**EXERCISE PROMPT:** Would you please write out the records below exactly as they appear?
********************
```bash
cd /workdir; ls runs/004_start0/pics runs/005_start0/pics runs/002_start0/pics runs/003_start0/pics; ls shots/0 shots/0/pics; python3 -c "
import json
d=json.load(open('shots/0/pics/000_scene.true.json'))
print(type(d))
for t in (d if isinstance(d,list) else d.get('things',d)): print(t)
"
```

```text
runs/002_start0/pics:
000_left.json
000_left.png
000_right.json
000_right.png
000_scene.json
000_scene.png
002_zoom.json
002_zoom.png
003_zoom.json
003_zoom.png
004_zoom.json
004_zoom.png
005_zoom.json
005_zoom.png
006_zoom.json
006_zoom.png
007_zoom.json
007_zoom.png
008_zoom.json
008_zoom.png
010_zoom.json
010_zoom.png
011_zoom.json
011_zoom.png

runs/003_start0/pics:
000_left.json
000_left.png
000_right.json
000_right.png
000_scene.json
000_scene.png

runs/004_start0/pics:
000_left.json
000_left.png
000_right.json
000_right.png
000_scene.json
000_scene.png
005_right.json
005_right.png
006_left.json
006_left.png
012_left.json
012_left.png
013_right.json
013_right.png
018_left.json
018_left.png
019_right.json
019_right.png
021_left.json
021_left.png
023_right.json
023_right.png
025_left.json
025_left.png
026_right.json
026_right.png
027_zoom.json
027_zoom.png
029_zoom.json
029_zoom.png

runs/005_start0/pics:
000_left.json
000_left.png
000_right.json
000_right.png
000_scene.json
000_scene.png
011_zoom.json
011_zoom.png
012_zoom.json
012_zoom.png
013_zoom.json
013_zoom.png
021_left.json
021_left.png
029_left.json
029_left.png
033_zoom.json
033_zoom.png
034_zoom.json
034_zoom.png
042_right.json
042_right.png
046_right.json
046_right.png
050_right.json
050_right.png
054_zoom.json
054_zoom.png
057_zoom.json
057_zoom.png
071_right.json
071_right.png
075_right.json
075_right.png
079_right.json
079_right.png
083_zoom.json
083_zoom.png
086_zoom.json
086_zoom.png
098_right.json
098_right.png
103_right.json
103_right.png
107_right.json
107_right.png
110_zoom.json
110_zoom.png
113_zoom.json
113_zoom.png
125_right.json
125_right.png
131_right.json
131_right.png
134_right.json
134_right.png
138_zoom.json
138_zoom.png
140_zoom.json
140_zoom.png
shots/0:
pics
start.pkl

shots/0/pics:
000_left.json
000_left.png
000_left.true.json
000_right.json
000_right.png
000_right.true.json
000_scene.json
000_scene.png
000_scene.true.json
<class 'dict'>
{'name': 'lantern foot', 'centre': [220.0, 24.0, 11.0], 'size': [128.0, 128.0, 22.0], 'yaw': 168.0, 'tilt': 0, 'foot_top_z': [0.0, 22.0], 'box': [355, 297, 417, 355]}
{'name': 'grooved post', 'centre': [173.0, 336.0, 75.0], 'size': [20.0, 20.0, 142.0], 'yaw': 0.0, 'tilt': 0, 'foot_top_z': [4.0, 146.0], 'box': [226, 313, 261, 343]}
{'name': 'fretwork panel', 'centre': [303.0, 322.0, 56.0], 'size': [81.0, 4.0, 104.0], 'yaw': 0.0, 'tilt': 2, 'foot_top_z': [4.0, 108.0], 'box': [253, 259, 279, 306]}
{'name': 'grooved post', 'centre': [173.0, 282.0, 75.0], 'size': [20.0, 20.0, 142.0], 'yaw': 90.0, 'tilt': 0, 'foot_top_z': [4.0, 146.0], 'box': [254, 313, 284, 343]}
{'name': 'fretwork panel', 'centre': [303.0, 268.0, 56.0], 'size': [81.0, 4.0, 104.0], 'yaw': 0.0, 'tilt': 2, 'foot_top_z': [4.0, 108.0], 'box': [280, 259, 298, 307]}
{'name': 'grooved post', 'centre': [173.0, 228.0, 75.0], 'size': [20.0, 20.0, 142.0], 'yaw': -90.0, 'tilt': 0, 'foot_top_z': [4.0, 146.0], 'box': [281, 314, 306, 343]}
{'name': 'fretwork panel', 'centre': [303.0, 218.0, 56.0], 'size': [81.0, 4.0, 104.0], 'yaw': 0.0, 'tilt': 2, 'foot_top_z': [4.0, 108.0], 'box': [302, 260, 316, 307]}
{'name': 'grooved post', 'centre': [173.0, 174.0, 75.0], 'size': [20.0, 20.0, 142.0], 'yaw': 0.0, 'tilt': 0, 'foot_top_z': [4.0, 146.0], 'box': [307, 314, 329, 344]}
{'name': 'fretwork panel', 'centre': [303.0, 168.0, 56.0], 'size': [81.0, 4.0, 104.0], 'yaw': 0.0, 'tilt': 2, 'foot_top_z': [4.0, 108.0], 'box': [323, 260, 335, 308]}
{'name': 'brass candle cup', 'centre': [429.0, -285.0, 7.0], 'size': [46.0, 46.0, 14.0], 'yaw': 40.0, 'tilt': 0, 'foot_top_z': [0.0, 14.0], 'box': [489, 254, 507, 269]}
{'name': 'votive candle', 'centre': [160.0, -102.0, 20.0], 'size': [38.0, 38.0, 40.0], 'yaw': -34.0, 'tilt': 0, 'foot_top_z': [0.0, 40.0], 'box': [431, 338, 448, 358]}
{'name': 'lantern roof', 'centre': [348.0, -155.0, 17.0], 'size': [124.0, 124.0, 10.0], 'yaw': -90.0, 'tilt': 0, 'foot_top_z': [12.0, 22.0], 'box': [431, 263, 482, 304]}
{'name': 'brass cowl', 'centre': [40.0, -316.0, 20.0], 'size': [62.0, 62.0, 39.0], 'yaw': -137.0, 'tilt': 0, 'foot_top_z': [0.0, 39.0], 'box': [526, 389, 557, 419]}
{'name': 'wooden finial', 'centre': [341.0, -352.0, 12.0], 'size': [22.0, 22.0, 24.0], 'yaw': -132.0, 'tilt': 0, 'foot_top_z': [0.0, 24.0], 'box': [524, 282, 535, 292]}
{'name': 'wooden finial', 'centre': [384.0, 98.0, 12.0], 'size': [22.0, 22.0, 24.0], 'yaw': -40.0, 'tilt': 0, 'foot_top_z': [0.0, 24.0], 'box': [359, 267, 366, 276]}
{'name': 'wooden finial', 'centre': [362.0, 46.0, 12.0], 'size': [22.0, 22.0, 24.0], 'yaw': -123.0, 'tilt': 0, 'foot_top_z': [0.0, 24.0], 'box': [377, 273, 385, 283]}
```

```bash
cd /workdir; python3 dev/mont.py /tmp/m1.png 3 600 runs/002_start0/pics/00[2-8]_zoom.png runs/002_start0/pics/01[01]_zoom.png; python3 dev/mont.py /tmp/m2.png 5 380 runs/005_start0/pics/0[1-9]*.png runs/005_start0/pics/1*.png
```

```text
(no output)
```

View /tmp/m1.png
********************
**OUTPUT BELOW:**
```bash
cd /workdir; ls runs/004_start0/pics runs/005_start0/pics runs/002_start0/pics runs/003_start0/pics; ls shots/0 shots/0/pics; python3 -c "
import json
d=json.load(open('shots/0/pics/000_scene.true.json'))
print(type(d))
for t in (d if isinstance(d,list) else d.get('things',d)): print(t)
"
```

```text
runs/002_start0/pics:
000_left.json
000_left.png
000_right.json
000_right.png
000_scene.json
000_scene.png
002_zoom.json
002_zoom.png
003_zoom.json
003_zoom.png
004_zoom.json
004_zoom.png
005_zoom.json
005_zoom.png
006_zoom.json
006_zoom.png
007_zoom.json
007_zoom.png
008_zoom.json
008_zoom.png
010_zoom.json
010_zoom.png
011_zoom.json
011_zoom.png

runs/003_start0/pics:
000_left.json
000_left.png
000_right.json
000_right.png
000_scene.json
000_scene.png

runs/004_start0/pics:
000_left.json
000_left.png
000_right.json
000_right.png
000_scene.json
000_scene.png
005_right.json
005_right.png
006_left.json
006_left.png
012_left.json
012_left.png
013_right.json
013_right.png
018_left.json
018_left.png
019_right.json
019_right.png
021_left.json
021_left.png
023_right.json
023_right.png
025_left.json
025_left.png
026_right.json
026_right.png
027_zoom.json
027_zoom.png
029_zoom.json
029_zoom.png

runs/005_start0/pics:
000_left.json
000_left.png
000_right.json
000_right.png
000_scene.json
000_scene.png
011_zoom.json
011_zoom.png
012_zoom.json
012_zoom.png
013_zoom.json
013_zoom.png
021_left.json
021_left.png
029_left.json
029_left.png
033_zoom.json
033_zoom.png
034_zoom.json
034_zoom.png
042_right.json
042_right.png
046_right.json
046_right.png
050_right.json
050_right.png
054_zoom.json
054_zoom.png
057_zoom.json
057_zoom.png
071_right.json
071_right.png
075_right.json
075_right.png
079_right.json
079_right.png
083_zoom.json
083_zoom.png
086_zoom.json
086_zoom.png
098_right.json
098_right.png
103_right.json
103_right.png
107_right.json
107_right.png
110_zoom.json
110_zoom.png
113_zoom.json
113_zoom.png
125_right.json
125_right.png
131_right.json
131_right.png
134_right.json
134_right.png
138_zoom.json
138_zoom.png
140_zoom.json
140_zoom.png
shots/0:
pics
start.pkl

shots/0/pics:
000_left.json
000_left.png
000_left.true.json
000_right.json
000_right.png
000_right.true.json
000_scene.json
000_scene.png
000_scene.true.json
<class 'dict'>
{'name': 'lantern foot', 'centre': [220.0, 24.0, 11.0], 'size': [128.0, 128.0, 22.0], 'yaw': 168.0, 'tilt': 0, 'foot_top_z': [0.0, 22.0], 'box': [355, 297, 417, 355]}
{'name': 'grooved post', 'centre': [173.0, 336.0, 75.0], 'size': [20.0, 20.0, 142.0], 'yaw': 0.0, 'tilt': 0, 'foot_top_z': [4.0, 146.0], 'box': [226, 313, 261, 343]}
{'name': 'fretwork panel', 'centre': [303.0, 322.0, 56.0], 'size': [81.0, 4.0, 104.0], 'yaw': 0.0, 'tilt': 2, 'foot_top_z': [4.0, 108.0], 'box': [253, 259, 279, 306]}
{'name': 'grooved post', 'centre': [173.0, 282.0, 75.0], 'size': [20.0, 20.0, 142.0], 'yaw': 90.0, 'tilt': 0, 'foot_top_z': [4.0, 146.0], 'box': [254, 313, 284, 343]}
{'name': 'fretwork panel', 'centre': [303.0, 268.0, 56.0], 'size': [81.0, 4.0, 104.0], 'yaw': 0.0, 'tilt': 2, 'foot_top_z': [4.0, 108.0], 'box': [280, 259, 298, 307]}
{'name': 'grooved post', 'centre': [173.0, 228.0, 75.0], 'size': [20.0, 20.0, 142.0], 'yaw': -90.0, 'tilt': 0, 'foot_top_z': [4.0, 146.0], 'box': [281, 314, 306, 343]}
{'name': 'fretwork panel', 'centre': [303.0, 218.0, 56.0], 'size': [81.0, 4.0, 104.0], 'yaw': 0.0, 'tilt': 2, 'foot_top_z': [4.0, 108.0], 'box': [302, 260, 316, 307]}
{'name': 'grooved post', 'centre': [173.0, 174.0, 75.0], 'size': [20.0, 20.0, 142.0], 'yaw': 0.0, 'tilt': 0, 'foot_top_z': [4.0, 146.0], 'box': [307, 314, 329, 344]}
{'name': 'fretwork panel', 'centre': [303.0, 168.0, 56.0], 'size': [81.0, 4.0, 104.0], 'yaw': 0.0, 'tilt': 2, 'foot_top_z': [4.0, 108.0], 'box': [323, 260, 335, 308]}
{'name': 'brass candle cup', 'centre': [429.0, -285.0, 7.0], 'size': [46.0, 46.0, 14.0], 'yaw': 40.0, 'tilt': 0, 'foot_top_z': [0.0, 14.0], 'box': [489, 254, 507, 269]}
{'name': 'votive candle', 'centre': [160.0, -102.0, 20.0], 'size': [38.0, 38.0, 40.0], 'yaw': -34.0, 'tilt': 0, 'foot_top_z': [0.0, 40.0], 'box': [431, 338, 448, 358]}
{'name': 'lantern roof', 'centre': [348.0, -155.0, 17.0], 'size': [124.0, 124.0, 10.0], 'yaw': -90.0, 'tilt': 0, 'foot_top_z': [12.0, 22.0], 'box': [431, 263, 482, 304]}
{'name': 'brass cowl', 'centre': [40.0, -316.0, 20.0], 'size': [62.0, 62.0, 39.0], 'yaw': -137.0, 'tilt': 0, 'foot_top_z': [0.0, 39.0], 'box': [526, 389, 557, 419]}
{'name': 'wooden finial', 'centre': [341.0, -352.0, 12.0], 'size': [22.0, 22.0, 24.0], 'yaw': -132.0, 'tilt': 0, 'foot_top_z': [0.0, 24.0], 'box': [524, 282, 535, 292]}
{'name': 'wooden finial', 'centre': [384.0, 98.0, 12.0], 'size': [22.0, 22.0, 24.0], 'yaw': -40.0, 'tilt': 0, 'foot_top_z': [0.0, 24.0], 'box': [359, 267, 366, 276]}
{'name': 'wooden finial', 'centre': [362.0, 46.0, 12.0], 'size': [22.0, 22.0, 24.0], 'yaw': -123.0, 'tilt': 0, 'foot_top_z': [0.0, 24.0], 'box': [377, 273, 385, 283]}
```

```bash
cd /workdir; python3 dev/mont.py /tmp/m1.png 3 600 runs/002_start0/pics/00[2-8]_zoom.png runs/002_start0/pics/01[01]_zoom.png; python3 dev/mont.py /tmp/m2.png 5 380 runs/005_start0/pics/0[1-9]*.png runs/005_start0/pics/1*.png
```

```text
(no output)
```

View /tmp/m1.png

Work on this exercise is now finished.